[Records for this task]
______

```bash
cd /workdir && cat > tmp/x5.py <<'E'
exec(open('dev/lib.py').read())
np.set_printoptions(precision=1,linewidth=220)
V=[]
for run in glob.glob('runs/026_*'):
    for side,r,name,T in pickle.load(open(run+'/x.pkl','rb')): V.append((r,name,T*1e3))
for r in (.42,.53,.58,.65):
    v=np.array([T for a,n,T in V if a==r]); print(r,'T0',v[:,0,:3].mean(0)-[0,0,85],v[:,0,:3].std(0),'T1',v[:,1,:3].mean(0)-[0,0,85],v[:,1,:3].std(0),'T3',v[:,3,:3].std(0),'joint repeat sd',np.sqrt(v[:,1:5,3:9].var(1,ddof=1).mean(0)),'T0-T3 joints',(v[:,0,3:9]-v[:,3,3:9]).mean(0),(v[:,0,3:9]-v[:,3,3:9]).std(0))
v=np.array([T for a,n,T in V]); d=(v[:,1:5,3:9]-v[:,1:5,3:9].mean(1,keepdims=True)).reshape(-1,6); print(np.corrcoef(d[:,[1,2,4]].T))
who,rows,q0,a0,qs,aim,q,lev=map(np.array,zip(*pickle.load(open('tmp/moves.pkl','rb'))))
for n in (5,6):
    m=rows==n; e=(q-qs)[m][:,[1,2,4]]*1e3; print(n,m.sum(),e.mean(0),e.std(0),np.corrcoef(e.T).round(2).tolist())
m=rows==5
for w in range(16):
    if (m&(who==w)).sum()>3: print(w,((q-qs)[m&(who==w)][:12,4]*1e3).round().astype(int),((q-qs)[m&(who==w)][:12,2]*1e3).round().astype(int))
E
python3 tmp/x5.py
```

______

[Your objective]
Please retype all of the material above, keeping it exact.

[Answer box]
```bash
cd /workdir && cat > tmp/x5.py <<'E'
exec(open('dev/lib.py').read())
np.set_printoptions(precision=1,linewidth=220)
V=[]
for run in glob.glob('runs/026_*'):
    for side,r,name,T in pickle.load(open(run+'/x.pkl','rb')): V.append((r,name,T*1e3))
for r in (.42,.53,.58,.65):
    v=np.array([T for a,n,T in V if a==r]); print(r,'T0',v[:,0,:3].mean(0)-[0,0,85],v[:,0,:3].std(0),'T1',v[:,1,:3].mean(0)-[0,0,85],v[:,1,:3].std(0),'T3',v[:,3,:3].std(0),'joint repeat sd',np.sqrt(v[:,1:5,3:9].var(1,ddof=1).mean(0)),'T0-T3 joints',(v[:,0,3:9]-v[:,3,3:9]).mean(0),(v[:,0,3:9]-v[:,3,3:9]).std(0))
v=np.array([T for a,n,T in V]); d=(v[:,1:5,3:9]-v[:,1:5,3:9].mean(1,keepdims=True)).reshape(-1,6); print(np.corrcoef(d[:,[1,2,4]].T))
who,rows,q0,a0,qs,aim,q,lev=map(np.array,zip(*pickle.load(open('tmp/moves.pkl','rb'))))
for n in (5,6):
    m=rows==n; e=(q-qs)[m][:,[1,2,4]]*1e3; print(n,m.sum(),e.mean(0),e.std(0),np.corrcoef(e.T).round(2).tolist())
m=rows==5
for w in range(16):
    if (m&(who==w)).sum()>3: print(w,((q-qs)[m&(who==w)][:12,4]*1e3).round().astype(int),((q-qs)[m&(who==w)][:12,2]*1e3).round().astype(int))
E
python3 tmp/x5.py
```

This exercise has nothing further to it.